Here, everyone matters and you will be a vital contributor to our inspiring, bold mission. As a Senior Statistician working on the team, you will be empowered to provide statistical support to real-world data research, digital solutions and artificial intelligence, and a typical day will include:
- The purpose of this position is to provide compound level / development phase statistical expertise and leadership by:
- Provide statistical support to real-world data research, digital solutions and artificial intelligence/machine learning projects
- Independently designing, analyzing and interpreting clinical or observational studies at a compound level for early phase or less complex programs.
- Providing strategic statistical input for feasibility assessments, development plans, cross-study analyses and regulatory submissions.
- Improving and using standards to maximize global data integratability, interpretability and compound level efficiency
- Leveraging internal and external resources to achieve quality, timely and cost-effective compound level and submission deliverables.
- Independently representing Statistics function in interactions with regulatory authorities.
- Independently represent statistics function on global teams in support of clinical or observational studies and compound level programs.
- Provide statistical support to platform development, indication expansion and external control arm development
- Provide strategic statistical input to feasibility assessments, development and submission plans, and defense of regulatory submissions. Negotiate timelines (statistical) at compound level.
- Plays a leadership role in the development and review of the study synopsis, protocol, statistical analysis plan, study report, and other regulatory submission documents, ensuring accurate and statistically valid deliverables.
- Oversee definition and implementation of compound-level database (including derived database), analysis and reporting standards. Improve or use existing standards to ensure maximization of global integratibility and interpretability of data and enhance efficiency at compound level. Coordinate with Data Management, Programming, Clinical and PV to target high quality databases and specifications at compound level.
- Plan and direct compound level analysis and reporting activities (eg, tables, listings, graphs) including work of other statisticians and programmers.
- Identify compound level vendor requirements and participate in the evaluation/selection of vendors. Provide compound level analytical oversight of statistical activities of external vendors to ensure timeliness and quality of analysis data and statistical outputs. Review and approve key statistical vendor deliverables.
- Identify and interact with external statistical experts for issues related to study design, methodology and results.
- Anticipate and communicate internal and external resource and quality issues that may impact deliverables or timelines of the compound level program. Propose and implement solutions. Escalate issues to management as appropriate in a timely manner.
- Lead the implementation of department standards and process improvements.
- Lead evaluation and implementation of alternative analysis methodology and data presentation techniques.

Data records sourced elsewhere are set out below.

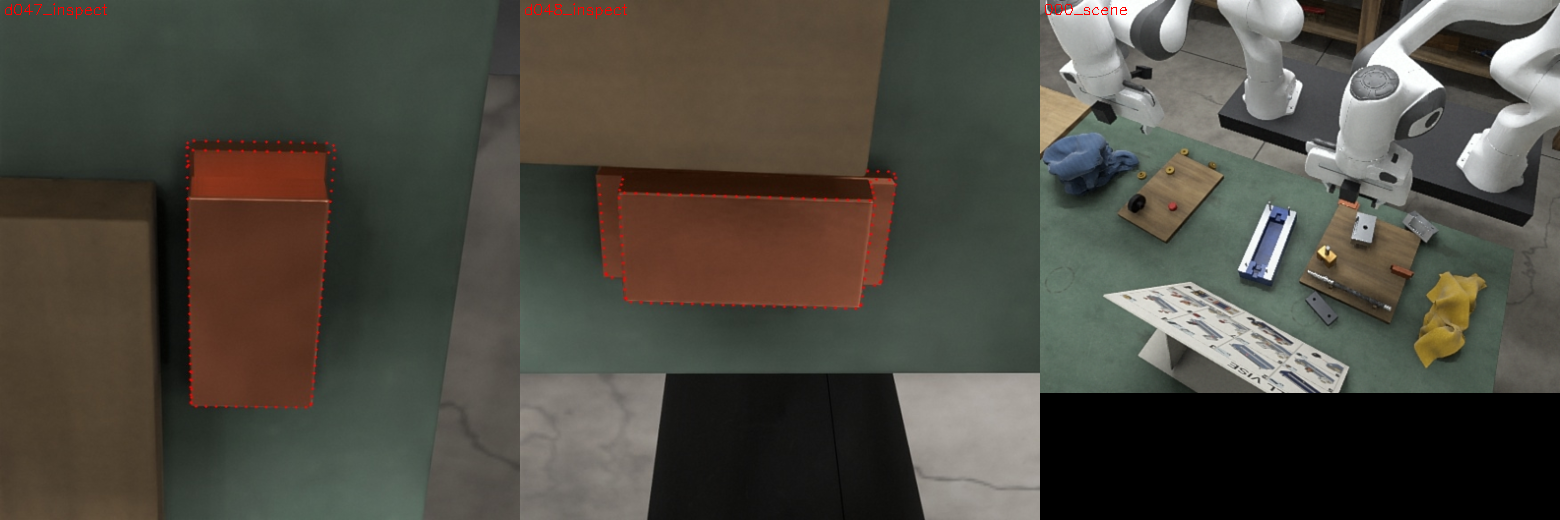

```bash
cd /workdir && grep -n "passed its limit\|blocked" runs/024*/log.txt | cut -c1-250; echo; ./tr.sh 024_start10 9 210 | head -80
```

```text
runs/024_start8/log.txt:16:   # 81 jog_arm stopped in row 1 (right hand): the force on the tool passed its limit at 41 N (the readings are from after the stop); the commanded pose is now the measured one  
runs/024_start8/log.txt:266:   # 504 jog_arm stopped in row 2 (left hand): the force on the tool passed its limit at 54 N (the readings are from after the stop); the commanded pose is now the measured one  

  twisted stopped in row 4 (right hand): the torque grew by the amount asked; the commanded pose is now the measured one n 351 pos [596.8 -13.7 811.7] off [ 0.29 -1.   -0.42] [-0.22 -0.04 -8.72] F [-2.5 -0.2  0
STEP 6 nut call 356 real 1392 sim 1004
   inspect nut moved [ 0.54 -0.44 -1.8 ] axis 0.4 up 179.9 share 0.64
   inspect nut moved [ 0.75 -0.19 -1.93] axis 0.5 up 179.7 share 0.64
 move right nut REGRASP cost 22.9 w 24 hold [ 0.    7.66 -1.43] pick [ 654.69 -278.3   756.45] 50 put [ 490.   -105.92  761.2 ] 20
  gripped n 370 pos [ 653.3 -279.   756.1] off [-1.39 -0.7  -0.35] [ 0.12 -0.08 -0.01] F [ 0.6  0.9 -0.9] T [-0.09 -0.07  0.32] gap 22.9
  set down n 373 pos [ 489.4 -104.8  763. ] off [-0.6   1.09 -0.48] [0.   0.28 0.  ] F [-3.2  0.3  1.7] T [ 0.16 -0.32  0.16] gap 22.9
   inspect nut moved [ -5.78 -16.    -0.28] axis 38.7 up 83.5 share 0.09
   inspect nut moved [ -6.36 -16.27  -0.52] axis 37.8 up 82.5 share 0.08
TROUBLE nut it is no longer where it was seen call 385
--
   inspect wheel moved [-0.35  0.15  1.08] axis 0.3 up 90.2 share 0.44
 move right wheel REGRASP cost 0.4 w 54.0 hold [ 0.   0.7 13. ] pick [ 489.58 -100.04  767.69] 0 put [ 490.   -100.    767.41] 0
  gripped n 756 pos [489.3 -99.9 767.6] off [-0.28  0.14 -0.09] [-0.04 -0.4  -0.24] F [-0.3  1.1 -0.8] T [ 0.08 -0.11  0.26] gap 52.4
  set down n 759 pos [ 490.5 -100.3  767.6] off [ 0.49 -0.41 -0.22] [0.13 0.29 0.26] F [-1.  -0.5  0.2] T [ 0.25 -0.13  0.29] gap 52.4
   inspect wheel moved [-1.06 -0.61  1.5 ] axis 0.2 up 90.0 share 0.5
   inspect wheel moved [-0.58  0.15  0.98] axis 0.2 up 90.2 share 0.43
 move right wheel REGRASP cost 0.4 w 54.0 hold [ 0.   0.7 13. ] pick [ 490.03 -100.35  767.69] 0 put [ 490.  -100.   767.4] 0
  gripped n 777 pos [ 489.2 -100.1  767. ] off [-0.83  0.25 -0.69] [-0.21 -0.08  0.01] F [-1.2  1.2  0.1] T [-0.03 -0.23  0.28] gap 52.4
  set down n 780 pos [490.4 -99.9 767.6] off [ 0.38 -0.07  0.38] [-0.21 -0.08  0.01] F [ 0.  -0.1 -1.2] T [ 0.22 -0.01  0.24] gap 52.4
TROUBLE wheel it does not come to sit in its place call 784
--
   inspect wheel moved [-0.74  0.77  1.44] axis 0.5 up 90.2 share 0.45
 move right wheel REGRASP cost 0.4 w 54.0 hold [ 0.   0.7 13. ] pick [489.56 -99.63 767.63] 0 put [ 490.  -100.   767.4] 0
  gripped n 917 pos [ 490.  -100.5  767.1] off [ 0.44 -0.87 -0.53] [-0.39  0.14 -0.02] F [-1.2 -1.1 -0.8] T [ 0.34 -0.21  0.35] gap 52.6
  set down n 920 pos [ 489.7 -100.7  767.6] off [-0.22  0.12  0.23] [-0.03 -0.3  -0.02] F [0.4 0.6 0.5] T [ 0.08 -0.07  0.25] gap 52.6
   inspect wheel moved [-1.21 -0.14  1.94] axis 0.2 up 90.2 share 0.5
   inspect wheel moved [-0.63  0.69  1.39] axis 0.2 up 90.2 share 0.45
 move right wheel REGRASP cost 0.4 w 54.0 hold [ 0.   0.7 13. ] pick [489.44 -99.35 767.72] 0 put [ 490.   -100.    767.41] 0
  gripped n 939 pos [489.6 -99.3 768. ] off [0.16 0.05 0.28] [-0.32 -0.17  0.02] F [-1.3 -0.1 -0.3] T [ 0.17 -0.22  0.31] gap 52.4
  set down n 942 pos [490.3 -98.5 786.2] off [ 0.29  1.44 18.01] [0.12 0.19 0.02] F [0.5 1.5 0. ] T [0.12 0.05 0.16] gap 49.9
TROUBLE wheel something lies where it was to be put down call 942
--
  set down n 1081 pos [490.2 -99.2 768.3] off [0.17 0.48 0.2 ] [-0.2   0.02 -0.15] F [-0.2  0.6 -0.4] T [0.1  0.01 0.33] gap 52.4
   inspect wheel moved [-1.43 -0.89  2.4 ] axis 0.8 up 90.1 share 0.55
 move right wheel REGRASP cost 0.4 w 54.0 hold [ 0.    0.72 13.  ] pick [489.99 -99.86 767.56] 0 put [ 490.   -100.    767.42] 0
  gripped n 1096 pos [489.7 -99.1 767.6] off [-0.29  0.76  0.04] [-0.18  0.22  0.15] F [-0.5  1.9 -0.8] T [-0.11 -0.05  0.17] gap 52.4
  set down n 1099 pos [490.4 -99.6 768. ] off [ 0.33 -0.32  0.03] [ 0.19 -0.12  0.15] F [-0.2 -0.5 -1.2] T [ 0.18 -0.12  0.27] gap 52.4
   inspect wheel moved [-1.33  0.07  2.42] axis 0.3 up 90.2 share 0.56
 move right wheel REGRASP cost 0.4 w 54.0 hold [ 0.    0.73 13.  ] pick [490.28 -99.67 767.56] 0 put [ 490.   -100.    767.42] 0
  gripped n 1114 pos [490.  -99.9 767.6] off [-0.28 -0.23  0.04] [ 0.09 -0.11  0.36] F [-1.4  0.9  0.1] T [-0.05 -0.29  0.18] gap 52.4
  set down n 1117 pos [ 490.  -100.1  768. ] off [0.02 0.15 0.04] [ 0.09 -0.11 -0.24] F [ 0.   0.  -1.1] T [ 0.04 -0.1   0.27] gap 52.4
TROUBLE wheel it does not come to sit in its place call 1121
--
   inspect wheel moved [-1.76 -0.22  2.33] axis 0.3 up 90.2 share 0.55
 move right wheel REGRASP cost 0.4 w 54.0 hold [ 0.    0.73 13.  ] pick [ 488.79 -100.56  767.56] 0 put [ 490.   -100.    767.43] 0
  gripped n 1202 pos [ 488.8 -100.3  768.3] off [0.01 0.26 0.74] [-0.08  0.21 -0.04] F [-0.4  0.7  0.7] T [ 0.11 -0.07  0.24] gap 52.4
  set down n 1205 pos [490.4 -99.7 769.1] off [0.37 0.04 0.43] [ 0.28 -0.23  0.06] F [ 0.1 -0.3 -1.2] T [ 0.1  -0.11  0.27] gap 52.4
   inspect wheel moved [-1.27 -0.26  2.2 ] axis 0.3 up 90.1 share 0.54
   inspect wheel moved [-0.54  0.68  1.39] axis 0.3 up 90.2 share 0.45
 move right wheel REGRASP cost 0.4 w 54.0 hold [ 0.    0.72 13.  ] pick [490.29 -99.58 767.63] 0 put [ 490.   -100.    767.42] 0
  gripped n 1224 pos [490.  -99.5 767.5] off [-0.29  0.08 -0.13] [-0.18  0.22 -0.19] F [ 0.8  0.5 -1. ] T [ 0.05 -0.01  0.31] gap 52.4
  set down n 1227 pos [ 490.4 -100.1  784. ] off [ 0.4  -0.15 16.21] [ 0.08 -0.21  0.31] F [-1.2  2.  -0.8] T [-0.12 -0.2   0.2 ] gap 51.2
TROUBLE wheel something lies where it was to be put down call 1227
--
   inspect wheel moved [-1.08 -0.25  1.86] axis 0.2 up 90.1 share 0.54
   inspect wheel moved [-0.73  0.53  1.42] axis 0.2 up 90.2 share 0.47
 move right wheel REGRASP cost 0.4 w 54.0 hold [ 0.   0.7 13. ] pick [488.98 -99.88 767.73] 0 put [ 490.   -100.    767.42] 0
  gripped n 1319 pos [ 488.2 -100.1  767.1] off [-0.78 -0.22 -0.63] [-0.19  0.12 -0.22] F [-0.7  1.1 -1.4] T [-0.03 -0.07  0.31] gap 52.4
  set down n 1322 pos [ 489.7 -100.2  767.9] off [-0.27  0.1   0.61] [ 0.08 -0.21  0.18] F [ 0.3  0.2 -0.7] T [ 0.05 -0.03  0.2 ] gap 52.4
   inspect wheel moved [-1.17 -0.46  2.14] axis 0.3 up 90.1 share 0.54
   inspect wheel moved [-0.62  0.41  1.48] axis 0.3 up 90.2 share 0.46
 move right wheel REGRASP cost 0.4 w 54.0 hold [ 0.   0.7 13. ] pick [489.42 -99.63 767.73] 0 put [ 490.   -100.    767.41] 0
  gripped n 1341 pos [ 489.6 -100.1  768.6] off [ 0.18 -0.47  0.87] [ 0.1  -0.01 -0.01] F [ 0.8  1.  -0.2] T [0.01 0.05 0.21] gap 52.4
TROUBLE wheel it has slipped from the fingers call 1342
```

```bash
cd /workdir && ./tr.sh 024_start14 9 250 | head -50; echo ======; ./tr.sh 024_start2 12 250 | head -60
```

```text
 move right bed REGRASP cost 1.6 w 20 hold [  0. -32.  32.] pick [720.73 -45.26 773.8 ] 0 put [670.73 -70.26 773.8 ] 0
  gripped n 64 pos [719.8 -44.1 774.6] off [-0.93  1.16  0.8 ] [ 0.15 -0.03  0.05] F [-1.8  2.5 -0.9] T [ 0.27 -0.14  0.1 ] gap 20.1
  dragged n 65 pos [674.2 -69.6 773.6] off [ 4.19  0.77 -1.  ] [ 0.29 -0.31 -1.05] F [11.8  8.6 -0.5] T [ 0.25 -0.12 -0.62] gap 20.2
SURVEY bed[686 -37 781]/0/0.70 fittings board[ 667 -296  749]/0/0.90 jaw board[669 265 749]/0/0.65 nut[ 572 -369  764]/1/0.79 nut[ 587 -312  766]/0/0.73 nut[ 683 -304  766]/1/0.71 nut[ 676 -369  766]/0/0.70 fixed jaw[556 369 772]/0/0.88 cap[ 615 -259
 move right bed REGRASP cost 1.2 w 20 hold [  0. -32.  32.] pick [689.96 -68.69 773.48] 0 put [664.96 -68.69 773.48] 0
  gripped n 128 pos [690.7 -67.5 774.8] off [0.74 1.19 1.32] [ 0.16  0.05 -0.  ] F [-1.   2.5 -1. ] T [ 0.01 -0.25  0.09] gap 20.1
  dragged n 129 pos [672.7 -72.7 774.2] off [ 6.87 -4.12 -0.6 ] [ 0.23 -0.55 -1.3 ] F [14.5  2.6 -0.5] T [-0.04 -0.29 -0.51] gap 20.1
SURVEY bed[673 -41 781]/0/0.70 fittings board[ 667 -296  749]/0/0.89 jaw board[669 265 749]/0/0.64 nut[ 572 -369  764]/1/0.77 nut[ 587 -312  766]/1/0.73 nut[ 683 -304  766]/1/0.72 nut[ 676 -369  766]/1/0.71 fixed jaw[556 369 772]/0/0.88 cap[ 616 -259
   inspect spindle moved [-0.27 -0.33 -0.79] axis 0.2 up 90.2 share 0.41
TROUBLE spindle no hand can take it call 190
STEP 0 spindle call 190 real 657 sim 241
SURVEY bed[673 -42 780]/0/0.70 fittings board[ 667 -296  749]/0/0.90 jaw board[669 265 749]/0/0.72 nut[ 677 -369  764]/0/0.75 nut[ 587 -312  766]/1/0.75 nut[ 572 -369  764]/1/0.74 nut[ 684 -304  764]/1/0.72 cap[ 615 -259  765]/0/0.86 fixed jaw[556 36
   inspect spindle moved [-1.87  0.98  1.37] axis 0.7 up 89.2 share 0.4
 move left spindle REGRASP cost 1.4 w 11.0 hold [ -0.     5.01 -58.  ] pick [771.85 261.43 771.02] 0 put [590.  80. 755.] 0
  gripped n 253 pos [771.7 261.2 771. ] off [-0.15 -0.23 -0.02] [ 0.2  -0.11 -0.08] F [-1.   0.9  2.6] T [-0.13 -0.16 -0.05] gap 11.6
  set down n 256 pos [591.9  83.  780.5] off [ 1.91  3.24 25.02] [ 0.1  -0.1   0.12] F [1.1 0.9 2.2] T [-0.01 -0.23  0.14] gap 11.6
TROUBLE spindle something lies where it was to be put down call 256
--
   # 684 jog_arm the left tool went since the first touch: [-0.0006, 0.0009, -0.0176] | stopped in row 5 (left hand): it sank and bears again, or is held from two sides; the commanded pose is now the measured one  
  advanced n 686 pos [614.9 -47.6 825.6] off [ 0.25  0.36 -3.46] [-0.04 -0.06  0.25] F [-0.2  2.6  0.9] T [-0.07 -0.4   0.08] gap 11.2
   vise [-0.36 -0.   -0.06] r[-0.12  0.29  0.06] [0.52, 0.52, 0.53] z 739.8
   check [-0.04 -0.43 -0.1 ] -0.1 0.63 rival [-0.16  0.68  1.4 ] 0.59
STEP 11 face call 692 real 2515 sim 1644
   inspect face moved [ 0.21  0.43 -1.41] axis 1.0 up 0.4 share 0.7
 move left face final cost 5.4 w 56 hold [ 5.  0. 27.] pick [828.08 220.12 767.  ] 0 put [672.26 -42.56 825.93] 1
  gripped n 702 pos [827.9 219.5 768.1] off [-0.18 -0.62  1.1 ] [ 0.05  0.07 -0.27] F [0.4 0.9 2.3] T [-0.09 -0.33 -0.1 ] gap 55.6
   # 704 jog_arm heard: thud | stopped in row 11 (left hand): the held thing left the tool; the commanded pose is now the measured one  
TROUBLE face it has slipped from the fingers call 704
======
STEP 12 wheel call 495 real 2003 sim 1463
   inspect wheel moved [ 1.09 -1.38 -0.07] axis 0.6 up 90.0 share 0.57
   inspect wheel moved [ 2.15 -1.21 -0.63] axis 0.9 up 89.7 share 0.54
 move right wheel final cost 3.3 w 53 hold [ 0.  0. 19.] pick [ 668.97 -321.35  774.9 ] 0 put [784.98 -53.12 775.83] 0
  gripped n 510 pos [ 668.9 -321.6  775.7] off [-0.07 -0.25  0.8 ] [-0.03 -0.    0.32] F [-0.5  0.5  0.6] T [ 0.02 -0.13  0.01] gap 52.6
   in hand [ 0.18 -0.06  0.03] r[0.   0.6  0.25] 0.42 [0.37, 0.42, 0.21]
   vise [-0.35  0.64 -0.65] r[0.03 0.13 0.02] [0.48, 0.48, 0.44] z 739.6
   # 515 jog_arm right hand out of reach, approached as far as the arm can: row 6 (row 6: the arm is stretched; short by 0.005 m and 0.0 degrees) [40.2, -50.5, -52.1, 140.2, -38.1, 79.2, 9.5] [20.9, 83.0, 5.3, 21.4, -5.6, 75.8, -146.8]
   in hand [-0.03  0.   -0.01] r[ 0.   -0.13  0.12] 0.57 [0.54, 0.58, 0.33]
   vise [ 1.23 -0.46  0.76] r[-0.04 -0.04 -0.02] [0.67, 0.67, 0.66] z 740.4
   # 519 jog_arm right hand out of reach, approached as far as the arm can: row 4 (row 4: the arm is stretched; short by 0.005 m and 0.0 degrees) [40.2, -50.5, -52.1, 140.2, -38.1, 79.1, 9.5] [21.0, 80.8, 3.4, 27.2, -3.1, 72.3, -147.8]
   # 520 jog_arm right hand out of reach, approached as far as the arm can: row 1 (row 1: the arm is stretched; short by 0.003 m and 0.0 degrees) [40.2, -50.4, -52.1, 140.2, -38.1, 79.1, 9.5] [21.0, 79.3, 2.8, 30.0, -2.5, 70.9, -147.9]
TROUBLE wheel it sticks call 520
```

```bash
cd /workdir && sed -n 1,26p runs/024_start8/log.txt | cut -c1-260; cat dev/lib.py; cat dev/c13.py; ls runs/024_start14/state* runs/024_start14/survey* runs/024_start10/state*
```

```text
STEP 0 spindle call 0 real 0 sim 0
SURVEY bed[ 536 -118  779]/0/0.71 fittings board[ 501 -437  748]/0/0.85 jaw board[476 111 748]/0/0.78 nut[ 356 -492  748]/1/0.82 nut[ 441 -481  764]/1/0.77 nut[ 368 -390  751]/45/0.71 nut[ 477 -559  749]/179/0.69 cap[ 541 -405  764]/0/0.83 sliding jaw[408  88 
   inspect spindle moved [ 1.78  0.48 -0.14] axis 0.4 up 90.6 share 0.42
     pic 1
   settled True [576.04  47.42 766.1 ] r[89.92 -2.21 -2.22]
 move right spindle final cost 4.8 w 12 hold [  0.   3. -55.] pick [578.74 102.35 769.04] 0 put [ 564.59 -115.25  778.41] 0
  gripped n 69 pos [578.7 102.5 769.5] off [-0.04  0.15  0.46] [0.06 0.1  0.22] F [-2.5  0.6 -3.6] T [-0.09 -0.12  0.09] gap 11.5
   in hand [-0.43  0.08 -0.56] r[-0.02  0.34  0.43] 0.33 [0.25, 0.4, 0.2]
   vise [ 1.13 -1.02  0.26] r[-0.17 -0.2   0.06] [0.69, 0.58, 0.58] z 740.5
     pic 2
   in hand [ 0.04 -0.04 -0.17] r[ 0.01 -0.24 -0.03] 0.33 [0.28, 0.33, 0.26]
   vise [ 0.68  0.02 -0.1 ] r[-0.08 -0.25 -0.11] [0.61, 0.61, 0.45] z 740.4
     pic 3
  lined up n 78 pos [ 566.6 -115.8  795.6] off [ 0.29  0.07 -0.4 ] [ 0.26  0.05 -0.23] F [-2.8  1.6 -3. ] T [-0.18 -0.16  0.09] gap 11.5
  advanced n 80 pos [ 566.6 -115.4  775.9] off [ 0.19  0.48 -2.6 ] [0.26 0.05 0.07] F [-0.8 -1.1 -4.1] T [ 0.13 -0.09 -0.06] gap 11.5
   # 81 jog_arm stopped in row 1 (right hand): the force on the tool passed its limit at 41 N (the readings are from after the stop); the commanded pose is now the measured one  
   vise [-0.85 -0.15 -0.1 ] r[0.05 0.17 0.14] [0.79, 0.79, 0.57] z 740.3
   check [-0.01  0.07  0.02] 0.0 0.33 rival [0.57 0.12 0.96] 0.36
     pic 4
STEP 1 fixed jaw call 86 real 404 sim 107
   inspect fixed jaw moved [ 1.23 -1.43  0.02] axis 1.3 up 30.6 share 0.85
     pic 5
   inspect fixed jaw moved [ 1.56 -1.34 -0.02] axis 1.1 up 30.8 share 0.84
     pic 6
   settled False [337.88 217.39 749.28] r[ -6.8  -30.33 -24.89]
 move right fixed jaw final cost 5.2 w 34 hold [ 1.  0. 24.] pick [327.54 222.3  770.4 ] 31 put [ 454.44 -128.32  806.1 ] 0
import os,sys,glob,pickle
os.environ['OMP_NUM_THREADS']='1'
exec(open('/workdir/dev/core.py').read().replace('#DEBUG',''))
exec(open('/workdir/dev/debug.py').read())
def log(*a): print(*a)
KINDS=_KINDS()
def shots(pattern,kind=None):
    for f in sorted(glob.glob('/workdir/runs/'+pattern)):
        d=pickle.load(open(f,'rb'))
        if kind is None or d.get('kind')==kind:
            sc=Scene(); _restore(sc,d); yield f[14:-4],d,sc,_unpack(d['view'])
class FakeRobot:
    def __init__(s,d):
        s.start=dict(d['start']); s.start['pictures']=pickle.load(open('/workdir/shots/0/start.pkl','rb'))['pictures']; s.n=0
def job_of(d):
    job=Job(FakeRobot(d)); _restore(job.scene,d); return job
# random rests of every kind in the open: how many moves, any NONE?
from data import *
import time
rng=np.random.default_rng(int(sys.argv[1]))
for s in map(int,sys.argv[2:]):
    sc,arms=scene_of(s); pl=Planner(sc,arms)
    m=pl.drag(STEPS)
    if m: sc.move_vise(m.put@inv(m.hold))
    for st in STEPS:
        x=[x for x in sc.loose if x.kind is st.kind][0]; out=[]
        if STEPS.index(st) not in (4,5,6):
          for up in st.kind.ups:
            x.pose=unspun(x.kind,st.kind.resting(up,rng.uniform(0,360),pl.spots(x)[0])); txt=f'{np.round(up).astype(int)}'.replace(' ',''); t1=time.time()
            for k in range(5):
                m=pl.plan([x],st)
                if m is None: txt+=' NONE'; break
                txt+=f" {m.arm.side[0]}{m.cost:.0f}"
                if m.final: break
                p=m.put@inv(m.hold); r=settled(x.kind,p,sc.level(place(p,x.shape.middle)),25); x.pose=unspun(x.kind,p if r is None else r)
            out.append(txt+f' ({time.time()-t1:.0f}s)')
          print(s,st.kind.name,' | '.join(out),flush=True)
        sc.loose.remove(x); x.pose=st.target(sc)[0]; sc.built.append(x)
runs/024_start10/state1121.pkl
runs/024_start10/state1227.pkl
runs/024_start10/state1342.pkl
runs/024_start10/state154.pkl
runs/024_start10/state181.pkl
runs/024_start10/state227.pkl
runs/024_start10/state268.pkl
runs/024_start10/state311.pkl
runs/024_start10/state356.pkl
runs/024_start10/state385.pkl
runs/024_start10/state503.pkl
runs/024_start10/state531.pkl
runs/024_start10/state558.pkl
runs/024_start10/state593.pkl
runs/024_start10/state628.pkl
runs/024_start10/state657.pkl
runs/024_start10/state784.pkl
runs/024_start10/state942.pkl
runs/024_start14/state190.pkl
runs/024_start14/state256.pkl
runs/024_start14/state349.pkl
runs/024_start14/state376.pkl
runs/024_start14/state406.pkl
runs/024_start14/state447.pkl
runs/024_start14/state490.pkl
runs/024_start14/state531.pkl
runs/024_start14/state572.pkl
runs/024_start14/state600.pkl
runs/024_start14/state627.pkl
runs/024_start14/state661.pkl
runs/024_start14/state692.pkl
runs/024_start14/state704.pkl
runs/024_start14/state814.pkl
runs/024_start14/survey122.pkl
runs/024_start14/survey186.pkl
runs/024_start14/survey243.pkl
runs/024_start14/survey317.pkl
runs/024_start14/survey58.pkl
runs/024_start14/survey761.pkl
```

- Monitor and contribute to industry advances in statistical methods to optimize study designs and statistical analysis methods, and implement innovative approaches at a compound level.
EDUCATION, EXPERIENCE AND SKILLS: (List the education and experience required to perform the primary responsibilities of the job. Equivalent combinations of education and experience should be noted).
- PhD in statistics or biostatistics with at least 3 years of relevant experience or MS in statistics or biostatistics with at least 6 years of relevant experience.
- Advanced knowledge of observational databases such as claims and EHR databases.
- General knowlowdge of indirect comparison and artificial intelligence/machine learning.
- Extensive experience in conducting real world data analyses using SAS and R
- Experience with advanced study design or at least one NDA/CTDs or other global regulatory submissions.
- Advanced knowledge of clinical or observational study designs, common analysis methods, descriptive and inferential statistics.
- Advanced knowledge of the pharmaceutical industry including understanding of clinical drug development process and associated documents.
- Extensive knowledge of FDA and ICH regulations and industry standards applicable to the design, analysis of clinical trials or observational research, and regulatory submissions.
- Good knowledge of statistical programming languages (including SAS), software, techniques, and processes. Working knowledge of UNIX operating systems, and common software products and technologies used in conjunction with SAS (e.g., Microsoft OfficeÒ products).
- Excellent oral and written communications skills.
- Strong project management skills.
- Strong collaborative skills and ability to work with a cross-functional team.
- Access to transportation to attend various meetings held in proximity to the Takeda offices.
- Able to fly to various meetings at investigator, vendor or regulatory agency sites.
- Some international travel may be required.